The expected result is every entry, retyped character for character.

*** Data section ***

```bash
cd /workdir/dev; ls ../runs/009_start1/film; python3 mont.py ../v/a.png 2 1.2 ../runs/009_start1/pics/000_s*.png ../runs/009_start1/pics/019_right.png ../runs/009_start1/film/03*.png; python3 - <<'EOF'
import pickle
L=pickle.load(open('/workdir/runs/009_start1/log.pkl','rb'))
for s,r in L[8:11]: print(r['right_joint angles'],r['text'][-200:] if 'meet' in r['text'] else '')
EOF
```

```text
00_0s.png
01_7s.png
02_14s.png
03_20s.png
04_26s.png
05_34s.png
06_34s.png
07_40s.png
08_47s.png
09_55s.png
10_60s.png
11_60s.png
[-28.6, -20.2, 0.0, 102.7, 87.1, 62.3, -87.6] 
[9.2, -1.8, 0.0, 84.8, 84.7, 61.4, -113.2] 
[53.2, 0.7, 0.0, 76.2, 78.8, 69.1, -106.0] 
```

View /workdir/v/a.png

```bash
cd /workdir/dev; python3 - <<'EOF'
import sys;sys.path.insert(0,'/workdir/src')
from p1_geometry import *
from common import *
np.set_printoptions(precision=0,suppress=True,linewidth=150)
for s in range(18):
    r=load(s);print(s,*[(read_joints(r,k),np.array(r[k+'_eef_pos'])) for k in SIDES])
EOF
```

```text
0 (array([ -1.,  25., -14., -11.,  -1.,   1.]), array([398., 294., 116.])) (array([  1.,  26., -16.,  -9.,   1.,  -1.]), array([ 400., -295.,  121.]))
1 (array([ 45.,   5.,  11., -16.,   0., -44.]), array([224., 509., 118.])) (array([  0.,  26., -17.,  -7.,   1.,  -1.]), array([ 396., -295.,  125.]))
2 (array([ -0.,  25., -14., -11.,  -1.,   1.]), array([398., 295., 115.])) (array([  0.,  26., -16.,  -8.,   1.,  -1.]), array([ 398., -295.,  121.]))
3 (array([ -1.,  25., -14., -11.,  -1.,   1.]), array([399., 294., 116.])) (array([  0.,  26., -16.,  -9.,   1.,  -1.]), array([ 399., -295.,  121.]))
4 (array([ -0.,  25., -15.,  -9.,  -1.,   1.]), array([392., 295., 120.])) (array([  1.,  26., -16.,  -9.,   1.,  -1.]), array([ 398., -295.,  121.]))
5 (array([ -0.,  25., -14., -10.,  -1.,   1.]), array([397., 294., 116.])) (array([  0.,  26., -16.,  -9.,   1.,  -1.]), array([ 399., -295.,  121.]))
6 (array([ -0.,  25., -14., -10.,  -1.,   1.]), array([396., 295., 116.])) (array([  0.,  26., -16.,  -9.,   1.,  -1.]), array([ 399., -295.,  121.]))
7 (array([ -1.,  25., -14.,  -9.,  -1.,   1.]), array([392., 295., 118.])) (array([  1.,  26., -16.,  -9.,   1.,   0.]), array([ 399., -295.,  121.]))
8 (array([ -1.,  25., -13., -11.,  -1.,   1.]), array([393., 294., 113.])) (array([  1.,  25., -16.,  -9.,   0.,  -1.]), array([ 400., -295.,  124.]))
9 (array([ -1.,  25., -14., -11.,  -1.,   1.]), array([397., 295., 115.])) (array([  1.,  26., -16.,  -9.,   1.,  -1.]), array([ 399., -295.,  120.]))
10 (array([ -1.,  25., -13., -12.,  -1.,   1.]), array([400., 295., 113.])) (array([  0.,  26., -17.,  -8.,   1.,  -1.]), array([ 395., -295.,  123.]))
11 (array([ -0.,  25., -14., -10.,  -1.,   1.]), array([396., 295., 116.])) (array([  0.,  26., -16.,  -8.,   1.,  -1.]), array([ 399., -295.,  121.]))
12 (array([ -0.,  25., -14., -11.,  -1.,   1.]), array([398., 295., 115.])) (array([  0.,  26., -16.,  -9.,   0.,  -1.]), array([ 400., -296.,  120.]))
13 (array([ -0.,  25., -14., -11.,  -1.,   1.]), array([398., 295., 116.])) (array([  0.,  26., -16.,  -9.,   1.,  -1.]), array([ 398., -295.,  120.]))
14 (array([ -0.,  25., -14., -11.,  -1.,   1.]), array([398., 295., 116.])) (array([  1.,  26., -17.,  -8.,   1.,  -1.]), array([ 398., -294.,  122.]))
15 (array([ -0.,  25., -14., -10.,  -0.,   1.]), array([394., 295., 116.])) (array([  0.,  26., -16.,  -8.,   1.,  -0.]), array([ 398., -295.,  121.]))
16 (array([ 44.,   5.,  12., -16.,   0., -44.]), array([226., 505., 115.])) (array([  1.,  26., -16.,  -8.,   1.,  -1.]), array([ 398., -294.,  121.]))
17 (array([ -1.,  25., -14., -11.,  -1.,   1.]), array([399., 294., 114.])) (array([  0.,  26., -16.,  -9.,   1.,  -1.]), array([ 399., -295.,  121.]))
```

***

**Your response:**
```bash
cd /workdir/dev; ls ../runs/009_start1/film; python3 mont.py ../v/a.png 2 1.2 ../runs/009_start1/pics/000_s*.png ../runs/009_start1/pics/019_right.png ../runs/009_start1/film/03*.png; python3 - <<'EOF'
import pickle
L=pickle.load(open('/workdir/runs/009_start1/log.pkl','rb'))
for s,r in L[8:11]: print(r['right_joint angles'],r['text'][-200:] if 'meet' in r['text'] else '')
EOF
```

```text
00_0s.png
01_7s.png
02_14s.png
03_20s.png
04_26s.png
05_34s.png
06_34s.png
07_40s.png
08_47s.png
09_55s.png
10_60s.png
11_60s.png
[-28.6, -20.2, 0.0, 102.7, 87.1, 62.3, -87.6] 
[9.2, -1.8, 0.0, 84.8, 84.7, 61.4, -113.2] 
[53.2, 0.7, 0.0, 76.2, 78.8, 69.1, -106.0] 
```

View /workdir/v/a.png

```bash
cd /workdir/dev; python3 - <<'EOF'
import sys;sys.path.insert(0,'/workdir/src')
from p1_geometry import *
from common import *
np.set_printoptions(precision=0,suppress=True,linewidth=150)
for s in range(18):
    r=load(s);print(s,*[(read_joints(r,k),np.array(r[k+'_eef_pos'])) for k in SIDES])
EOF
```

```text
0 (array([ -1.,  25., -14., -11.,  -1.,   1.]), array([398., 294., 116.])) (array([  1.,  26., -16.,  -9.,   1.,  -1.]), array([ 400., -295.,  121.]))
1 (array([ 45.,   5.,  11., -16.,   0., -44.]), array([224., 509., 118.])) (array([  0.,  26., -17.,  -7.,   1.,  -1.]), array([ 396., -295.,  125.]))
2 (array([ -0.,  25., -14., -11.,  -1.,   1.]), array([398., 295., 115.])) (array([  0.,  26., -16.,  -8.,   1.,  -1.]), array([ 398., -295.,  121.]))
3 (array([ -1.,  25., -14., -11.,  -1.,   1.]), array([399., 294., 116.])) (array([  0.,  26., -16.,  -9.,   1.,  -1.]), array([ 399., -295.,  121.]))
4 (array([ -0.,  25., -15.,  -9.,  -1.,   1.]), array([392., 295., 120.])) (array([  1.,  26., -16.,  -9.,   1.,  -1.]), array([ 398., -295.,  121.]))
5 (array([ -0.,  25., -14., -10.,  -1.,   1.]), array([397., 294., 116.])) (array([  0.,  26., -16.,  -9.,   1.,  -1.]), array([ 399., -295.,  121.]))
6 (array([ -0.,  25., -14., -10.,  -1.,   1.]), array([396., 295., 116.])) (array([  0.,  26., -16.,  -9.,   1.,  -1.]), array([ 399., -295.,  121.]))
7 (array([ -1.,  25., -14.,  -9.,  -1.,   1.]), array([392., 295., 118.])) (array([  1.,  26., -16.,  -9.,   1.,   0.]), array([ 399., -295.,  121.]))
8 (array([ -1.,  25., -13., -11.,  -1.,   1.]), array([393., 294., 113.])) (array([  1.,  25., -16.,  -9.,   0.,  -1.]), array([ 400., -295.,  124.]))
9 (array([ -1.,  25., -14., -11.,  -1.,   1.]), array([397., 295., 115.])) (array([  1.,  26., -16.,  -9.,   1.,  -1.]), array([ 399., -295.,  120.]))
10 (array([ -1.,  25., -13., -12.,  -1.,   1.]), array([400., 295., 113.])) (array([  0.,  26., -17.,  -8.,   1.,  -1.]), array([ 395., -295.,  123.]))
11 (array([ -0.,  25., -14., -10.,  -1.,   1.]), array([396., 295., 116.])) (array([  0.,  26., -16.,  -8.,   1.,  -1.]), array([ 399., -295.,  121.]))
12 (array([ -0.,  25., -14., -11.,  -1.,   1.]), array([398., 295., 115.])) (array([  0.,  26., -16.,  -9.,   0.,  -1.]), array([ 400., -296.,  120.]))
13 (array([ -0.,  25., -14., -11.,  -1.,   1.]), array([398., 295., 116.])) (array([  0.,  26., -16.,  -9.,   1.,  -1.]), array([ 398., -295.,  120.]))
14 (array([ -0.,  25., -14., -11.,  -1.,   1.]), array([398., 295., 116.])) (array([  1.,  26., -17.,  -8.,   1.,  -1.]), array([ 398., -294.,  122.]))
15 (array([ -0.,  25., -14., -10.,  -0.,   1.]), array([394., 295., 116.])) (array([  0.,  26., -16.,  -8.,   1.,  -0.]), array([ 398., -295.,  121.]))
16 (array([ 44.,   5.,  12., -16.,   0., -44.]), array([226., 505., 115.])) (array([  1.,  26., -16.,  -8.,   1.,  -1.]), array([ 398., -294.,  121.]))
17 (array([ -1.,  25., -14., -11.,  -1.,   1.]), array([399., 294., 114.])) (array([  0.,  26., -16.,  -9.,   1.,  -1.]), array([ 399., -295.,  121.]))
```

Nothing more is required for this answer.